Yep. And on their original run the biggest venue they ever played in Chicago was the Riviera Theater (2500 capacity) and on their reunion tour they sold out four nights at the Aragon Ballroom (4500 capacity).

The Eighties ended the day Killing Joke released the song “Eighties”.

Having grown up in that time, I think there’s a bit of a difference between culture defined as “how people actually acted and dressed” and culture as “what set designers and wardrobe people put in movies and tv shows to let you know what decade they take place in.”

I started college in 1991. While bands like Nirvana, Smashing Pumpkins, Pearl Jam and so one were extremely popular, it’s not like everyone constantly dressed and acted like extras from Reality Bites all the time.

Me too, and you’re right- people didn’t start wearing flannel shirts all of a sudden; it gradually came on.

Plus, grunge wasn’t dominant in the pop music scene; songs like “November Rain” by Guns & Roses, “Baby Got Back” by Sir Mix-a-Lot, “Dreamlover” by Mariah Carey, “Nuthin’ but a G Thang” by Dr.
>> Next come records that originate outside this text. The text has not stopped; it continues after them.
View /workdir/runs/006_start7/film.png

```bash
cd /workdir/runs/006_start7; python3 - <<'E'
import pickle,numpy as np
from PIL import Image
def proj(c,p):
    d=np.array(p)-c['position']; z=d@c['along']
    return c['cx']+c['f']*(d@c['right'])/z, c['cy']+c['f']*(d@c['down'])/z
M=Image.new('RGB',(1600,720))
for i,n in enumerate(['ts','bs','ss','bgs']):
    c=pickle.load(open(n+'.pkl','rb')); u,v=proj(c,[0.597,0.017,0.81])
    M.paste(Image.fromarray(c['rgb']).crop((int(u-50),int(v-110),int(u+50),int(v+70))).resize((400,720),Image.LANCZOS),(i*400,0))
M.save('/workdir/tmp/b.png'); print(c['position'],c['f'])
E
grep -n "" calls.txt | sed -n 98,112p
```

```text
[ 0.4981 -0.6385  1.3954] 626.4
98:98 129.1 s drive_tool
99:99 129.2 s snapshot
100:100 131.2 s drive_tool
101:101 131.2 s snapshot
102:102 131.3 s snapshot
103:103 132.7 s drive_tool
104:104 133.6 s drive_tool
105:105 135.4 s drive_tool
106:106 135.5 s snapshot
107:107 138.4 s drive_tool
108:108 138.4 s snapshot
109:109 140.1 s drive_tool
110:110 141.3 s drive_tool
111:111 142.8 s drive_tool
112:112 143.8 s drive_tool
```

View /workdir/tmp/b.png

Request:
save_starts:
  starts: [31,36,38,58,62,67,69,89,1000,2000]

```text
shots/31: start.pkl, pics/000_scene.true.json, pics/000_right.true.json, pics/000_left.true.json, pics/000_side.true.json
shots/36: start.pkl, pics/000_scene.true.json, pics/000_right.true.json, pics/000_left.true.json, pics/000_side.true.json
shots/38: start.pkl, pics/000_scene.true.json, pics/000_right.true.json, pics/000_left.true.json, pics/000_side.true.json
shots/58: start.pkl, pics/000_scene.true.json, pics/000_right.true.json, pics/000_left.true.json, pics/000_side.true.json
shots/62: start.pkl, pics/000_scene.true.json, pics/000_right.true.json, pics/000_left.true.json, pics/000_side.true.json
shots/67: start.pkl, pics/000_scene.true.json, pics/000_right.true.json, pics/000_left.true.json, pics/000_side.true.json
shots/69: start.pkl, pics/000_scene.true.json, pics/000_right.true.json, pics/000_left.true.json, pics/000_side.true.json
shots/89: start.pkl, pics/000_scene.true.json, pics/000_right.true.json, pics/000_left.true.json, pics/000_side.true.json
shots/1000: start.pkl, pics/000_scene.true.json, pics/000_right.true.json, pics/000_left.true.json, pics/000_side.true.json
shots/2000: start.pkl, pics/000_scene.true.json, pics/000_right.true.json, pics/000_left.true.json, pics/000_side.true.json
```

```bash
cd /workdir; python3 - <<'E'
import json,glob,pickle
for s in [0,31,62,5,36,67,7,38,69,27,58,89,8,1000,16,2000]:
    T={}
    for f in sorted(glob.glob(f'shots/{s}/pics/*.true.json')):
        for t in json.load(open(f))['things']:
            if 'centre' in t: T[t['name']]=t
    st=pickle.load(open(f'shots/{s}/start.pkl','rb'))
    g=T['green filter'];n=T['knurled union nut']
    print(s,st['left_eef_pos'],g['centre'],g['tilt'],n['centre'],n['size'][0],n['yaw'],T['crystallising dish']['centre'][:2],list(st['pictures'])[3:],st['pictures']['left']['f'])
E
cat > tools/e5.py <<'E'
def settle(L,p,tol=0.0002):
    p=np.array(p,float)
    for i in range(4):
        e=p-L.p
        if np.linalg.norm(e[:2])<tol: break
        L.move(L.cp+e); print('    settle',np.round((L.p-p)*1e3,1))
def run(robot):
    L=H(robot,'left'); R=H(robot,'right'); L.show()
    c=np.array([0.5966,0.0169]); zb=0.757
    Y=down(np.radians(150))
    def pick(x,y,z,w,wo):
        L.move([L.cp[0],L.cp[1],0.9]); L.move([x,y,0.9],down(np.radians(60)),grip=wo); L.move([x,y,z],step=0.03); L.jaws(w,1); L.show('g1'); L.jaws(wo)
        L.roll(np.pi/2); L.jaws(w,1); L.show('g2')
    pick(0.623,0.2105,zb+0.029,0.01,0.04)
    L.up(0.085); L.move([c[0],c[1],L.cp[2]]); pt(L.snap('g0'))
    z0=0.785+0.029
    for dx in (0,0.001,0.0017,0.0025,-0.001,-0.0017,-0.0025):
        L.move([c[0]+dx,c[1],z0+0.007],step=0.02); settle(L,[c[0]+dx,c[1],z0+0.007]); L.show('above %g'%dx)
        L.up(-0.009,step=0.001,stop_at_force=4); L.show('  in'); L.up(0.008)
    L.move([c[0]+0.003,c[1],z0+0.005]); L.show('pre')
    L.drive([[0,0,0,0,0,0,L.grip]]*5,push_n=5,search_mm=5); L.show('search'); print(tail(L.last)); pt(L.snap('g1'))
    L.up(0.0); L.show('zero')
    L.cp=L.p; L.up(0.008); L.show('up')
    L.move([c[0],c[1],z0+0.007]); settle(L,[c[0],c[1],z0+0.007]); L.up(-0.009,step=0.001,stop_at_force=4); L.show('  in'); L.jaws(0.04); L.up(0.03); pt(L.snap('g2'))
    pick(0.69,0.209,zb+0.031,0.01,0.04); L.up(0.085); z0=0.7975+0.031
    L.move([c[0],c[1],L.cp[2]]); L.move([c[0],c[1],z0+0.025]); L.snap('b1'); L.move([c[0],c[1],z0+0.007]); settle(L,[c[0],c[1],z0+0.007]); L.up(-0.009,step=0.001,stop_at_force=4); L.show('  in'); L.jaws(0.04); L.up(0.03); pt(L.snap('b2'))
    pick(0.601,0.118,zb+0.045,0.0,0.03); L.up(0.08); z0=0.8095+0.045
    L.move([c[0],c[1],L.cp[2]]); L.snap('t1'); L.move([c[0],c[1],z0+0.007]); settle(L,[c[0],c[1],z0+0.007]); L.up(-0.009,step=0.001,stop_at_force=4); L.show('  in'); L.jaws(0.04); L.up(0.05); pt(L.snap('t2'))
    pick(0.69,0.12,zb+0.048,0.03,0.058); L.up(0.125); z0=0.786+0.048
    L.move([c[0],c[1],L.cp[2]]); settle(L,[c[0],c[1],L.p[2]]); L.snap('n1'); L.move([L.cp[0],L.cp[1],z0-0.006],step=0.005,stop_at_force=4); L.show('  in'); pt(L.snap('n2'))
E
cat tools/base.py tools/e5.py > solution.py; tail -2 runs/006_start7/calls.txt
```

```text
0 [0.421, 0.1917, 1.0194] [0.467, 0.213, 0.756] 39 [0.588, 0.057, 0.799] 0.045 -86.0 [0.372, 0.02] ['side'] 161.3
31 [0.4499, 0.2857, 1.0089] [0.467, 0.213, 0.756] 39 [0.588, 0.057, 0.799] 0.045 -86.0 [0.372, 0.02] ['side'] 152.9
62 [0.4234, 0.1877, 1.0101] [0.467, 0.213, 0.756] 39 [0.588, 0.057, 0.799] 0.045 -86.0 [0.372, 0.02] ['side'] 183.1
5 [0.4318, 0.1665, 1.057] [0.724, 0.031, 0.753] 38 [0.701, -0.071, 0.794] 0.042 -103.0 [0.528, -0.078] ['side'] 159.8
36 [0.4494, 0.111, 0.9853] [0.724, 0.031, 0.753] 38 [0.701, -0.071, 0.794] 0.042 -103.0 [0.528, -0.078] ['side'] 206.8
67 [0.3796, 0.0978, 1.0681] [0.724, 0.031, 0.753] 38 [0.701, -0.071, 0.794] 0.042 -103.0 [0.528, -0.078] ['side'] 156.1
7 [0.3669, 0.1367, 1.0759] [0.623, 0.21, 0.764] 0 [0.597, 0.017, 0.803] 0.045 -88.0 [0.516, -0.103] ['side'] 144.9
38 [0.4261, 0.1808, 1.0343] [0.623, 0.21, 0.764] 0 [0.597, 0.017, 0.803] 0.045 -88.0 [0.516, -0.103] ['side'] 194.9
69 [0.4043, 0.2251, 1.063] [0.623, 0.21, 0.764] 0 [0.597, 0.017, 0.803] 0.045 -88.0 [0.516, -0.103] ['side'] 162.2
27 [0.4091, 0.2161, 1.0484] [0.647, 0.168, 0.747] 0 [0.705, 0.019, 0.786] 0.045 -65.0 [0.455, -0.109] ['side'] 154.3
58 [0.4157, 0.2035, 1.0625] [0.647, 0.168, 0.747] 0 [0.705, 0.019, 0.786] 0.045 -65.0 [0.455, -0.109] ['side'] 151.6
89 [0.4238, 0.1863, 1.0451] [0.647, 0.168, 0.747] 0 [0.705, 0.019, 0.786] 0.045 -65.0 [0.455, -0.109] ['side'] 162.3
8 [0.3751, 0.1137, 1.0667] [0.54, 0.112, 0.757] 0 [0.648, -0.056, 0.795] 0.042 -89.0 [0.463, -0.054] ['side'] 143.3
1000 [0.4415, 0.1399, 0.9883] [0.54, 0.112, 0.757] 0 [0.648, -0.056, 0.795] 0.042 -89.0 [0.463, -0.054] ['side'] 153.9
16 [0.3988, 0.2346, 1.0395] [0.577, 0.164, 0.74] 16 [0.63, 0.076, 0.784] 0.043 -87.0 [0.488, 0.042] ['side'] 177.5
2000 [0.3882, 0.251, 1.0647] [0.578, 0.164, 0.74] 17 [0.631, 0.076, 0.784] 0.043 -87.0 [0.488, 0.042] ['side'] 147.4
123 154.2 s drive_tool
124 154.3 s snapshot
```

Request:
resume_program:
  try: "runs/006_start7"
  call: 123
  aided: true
Dre, and “Insane in the Brain” by Cypress Hill just to mention a few songs were popular in the early 1990s.

Hell, by the time I should have graduated (1995), Blues Traveler, Hootie and the Blowfish, Notorious BIG and Tupac were bigger deals than any grunge bands.

I would say that Nirvana was the tip of the arrowhead that buried itself in the jugular of the '80’s.

And the Pixies were the Velvet Underground of Grunge. As were Sonic Youth.

Interestingly enough, I recall an interview show on MTV from about a year before Nirvana broke, where the MTV talking heads (all the usual suspects, none of whose names I remember) were talking about Guns & Roses killing off hair metal. And at the time, that seemed to be a pretty solid argument to make.

The theme of Nirvana crushing what went before was captured by (and perhaps to some extent originated from) a famous interview of the lead singer of the band Loverboy.

He told MTV that “Nirvana killed my career.” Basically, his band had been cruising to fame and fortune with pop confection like “Working for the Weekend,” and then “it was all negative lyrics – and people dressed up like they’re lumberjacks. The Seattle grunge thing just took over everything.”

Butthurt Canadian detected.

“Weekend” came out in 1981 and Loverboy’s last album before grunge and Nirvana broke was in 1987 (and their next after that wasn’t until '97) and that 1987 album only reached #42 on the US charts (and 21 in their home country).

I always thought Guns & Roses WAS hair metal, or at least that’s how us metalheads back in 1985-1991 thought of them. Maybe a hair (heh) better than Motley Crue or Poison, but still firmly hair-bandish.